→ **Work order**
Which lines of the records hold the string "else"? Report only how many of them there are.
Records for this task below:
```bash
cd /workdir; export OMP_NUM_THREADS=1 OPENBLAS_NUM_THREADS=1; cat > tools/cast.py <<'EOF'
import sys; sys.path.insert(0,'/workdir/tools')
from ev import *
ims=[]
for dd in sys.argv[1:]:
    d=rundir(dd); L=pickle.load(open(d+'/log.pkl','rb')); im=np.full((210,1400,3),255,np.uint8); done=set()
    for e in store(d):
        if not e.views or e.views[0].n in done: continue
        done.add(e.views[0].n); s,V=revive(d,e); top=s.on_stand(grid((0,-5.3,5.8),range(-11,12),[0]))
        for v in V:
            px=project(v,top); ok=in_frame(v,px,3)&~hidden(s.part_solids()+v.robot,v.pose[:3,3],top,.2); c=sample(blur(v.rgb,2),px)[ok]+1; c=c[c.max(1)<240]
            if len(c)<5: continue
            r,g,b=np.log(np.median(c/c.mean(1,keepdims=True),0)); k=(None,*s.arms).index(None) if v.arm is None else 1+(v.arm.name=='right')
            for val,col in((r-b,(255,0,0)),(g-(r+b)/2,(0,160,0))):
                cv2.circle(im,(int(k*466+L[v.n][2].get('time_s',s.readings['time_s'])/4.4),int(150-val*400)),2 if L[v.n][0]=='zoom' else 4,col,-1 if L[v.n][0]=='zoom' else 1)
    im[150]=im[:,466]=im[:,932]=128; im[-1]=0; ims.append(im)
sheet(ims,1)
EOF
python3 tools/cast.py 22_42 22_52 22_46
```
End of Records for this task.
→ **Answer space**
2